Sasol, South Africa’s second-largest emitter, wants to buy renewable energy, but it’s still wedded to fossil fuels.
The coal-to-synthetic fuel and chemical industry aspires to reach net zero by 2050. Activists and analysts call the strategy unclear and unattainable. In light of increasing oil prices, which determine Sasol’s product value, some energy companies may reconsider their green targets after OPEC’s unexpected output decrease.
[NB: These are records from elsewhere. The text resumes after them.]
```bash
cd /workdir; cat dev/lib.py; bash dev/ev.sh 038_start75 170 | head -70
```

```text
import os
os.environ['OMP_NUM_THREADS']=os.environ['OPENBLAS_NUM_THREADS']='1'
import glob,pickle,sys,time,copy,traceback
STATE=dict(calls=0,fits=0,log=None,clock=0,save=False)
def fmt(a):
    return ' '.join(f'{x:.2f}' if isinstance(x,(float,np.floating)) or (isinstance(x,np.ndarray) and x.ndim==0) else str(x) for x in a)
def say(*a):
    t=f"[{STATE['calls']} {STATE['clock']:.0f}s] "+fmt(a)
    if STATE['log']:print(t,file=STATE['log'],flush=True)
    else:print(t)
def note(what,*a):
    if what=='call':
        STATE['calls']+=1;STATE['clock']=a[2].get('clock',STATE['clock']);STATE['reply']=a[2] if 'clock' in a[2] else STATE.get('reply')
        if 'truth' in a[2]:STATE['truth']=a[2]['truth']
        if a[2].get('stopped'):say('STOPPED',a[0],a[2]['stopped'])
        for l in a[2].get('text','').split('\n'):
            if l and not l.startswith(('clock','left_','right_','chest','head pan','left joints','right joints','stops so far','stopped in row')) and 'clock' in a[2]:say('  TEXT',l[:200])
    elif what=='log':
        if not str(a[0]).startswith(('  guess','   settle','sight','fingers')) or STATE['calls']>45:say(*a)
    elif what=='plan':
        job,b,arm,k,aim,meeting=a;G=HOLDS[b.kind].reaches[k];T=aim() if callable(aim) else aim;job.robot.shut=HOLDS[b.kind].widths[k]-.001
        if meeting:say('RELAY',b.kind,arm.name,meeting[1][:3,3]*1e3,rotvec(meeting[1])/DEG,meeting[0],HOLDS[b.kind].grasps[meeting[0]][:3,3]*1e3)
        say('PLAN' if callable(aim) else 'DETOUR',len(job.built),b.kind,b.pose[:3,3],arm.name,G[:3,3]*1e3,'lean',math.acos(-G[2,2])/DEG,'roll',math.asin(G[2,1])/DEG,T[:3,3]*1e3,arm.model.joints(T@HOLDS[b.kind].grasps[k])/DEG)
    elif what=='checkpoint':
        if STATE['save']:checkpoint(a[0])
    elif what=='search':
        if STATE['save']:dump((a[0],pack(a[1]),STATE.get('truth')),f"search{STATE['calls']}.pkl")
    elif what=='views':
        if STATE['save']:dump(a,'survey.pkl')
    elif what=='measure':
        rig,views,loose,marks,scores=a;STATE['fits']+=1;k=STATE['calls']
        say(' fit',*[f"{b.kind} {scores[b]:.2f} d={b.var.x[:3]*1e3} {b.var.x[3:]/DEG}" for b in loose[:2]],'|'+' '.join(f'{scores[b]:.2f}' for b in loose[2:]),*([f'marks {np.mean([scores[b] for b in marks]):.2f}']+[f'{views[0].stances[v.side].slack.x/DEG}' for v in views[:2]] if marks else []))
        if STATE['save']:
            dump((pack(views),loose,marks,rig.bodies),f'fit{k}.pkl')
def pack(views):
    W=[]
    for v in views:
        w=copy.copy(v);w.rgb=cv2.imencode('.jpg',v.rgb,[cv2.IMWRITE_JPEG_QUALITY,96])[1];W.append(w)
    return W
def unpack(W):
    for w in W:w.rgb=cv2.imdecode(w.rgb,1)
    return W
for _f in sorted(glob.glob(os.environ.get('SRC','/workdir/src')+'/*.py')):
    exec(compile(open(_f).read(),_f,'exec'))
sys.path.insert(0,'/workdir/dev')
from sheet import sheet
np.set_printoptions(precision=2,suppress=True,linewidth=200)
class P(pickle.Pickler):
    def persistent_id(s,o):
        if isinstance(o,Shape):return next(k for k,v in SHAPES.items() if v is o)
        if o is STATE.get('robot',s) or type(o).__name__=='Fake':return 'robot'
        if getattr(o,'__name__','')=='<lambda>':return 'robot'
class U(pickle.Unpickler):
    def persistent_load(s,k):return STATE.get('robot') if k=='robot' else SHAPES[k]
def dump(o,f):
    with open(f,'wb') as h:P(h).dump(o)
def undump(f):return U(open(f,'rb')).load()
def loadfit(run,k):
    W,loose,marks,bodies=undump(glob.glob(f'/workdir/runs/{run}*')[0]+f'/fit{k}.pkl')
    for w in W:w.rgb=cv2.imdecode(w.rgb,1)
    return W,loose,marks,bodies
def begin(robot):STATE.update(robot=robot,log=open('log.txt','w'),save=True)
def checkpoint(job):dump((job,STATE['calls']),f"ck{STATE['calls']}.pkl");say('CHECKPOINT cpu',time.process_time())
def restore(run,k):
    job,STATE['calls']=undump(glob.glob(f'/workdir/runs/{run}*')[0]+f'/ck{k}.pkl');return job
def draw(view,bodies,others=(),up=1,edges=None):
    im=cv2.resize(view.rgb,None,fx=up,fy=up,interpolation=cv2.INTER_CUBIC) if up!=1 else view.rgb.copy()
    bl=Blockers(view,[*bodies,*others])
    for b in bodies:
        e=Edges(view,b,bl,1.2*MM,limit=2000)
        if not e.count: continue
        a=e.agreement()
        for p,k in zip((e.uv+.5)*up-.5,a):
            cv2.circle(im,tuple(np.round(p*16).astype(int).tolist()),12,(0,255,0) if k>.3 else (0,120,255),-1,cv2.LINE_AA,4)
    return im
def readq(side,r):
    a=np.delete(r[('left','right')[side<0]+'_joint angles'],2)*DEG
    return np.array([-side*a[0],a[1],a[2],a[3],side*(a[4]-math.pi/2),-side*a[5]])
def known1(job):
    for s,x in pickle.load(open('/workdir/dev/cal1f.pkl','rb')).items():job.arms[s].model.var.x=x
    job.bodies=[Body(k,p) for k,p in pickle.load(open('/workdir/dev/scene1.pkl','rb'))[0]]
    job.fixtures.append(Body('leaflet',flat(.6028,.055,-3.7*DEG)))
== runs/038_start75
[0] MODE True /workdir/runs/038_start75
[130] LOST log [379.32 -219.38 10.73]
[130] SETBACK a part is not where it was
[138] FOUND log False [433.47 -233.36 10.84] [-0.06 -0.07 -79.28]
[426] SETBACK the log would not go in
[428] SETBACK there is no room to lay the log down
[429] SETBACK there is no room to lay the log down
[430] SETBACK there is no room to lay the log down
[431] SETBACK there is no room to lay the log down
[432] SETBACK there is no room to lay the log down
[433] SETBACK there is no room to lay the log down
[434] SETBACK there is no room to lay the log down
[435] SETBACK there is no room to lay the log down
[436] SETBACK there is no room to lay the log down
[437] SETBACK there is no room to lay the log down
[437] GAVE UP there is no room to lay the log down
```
Sasol’s biggest plant emits more greenhouse gas than BP Plc or Marathon Petroleum Corp.’s global operations, making emission reduction difficult. CEO Fleetwood Grobler said the company wants a green future but needs profitability to get there.
Since 1950, the company’s lifeblood has been the dirtiest fossil fuel, making its Secunda factory in central South Africa the world’s most polluting site.
Despite the recent upswing, oil price volatility worries Grobler, especially if prices fall towards $40 a barrel. He stated he would be worried. Sasol’s plan to reduce emissions by 30% by 2030 includes replacing fossil fuels. Grobler said finding enough natural gas, which is more efficient and produces less pollutants, will allow it to cut its annual coal use by 25%.
The company only developed a green transition plan in early 2021, but Grobler said investors will be able to track its progress over the next five years. Sasol’s 537-mile Rompco pipeline delivers natural gas from its Mozambique fields at the lowest cost.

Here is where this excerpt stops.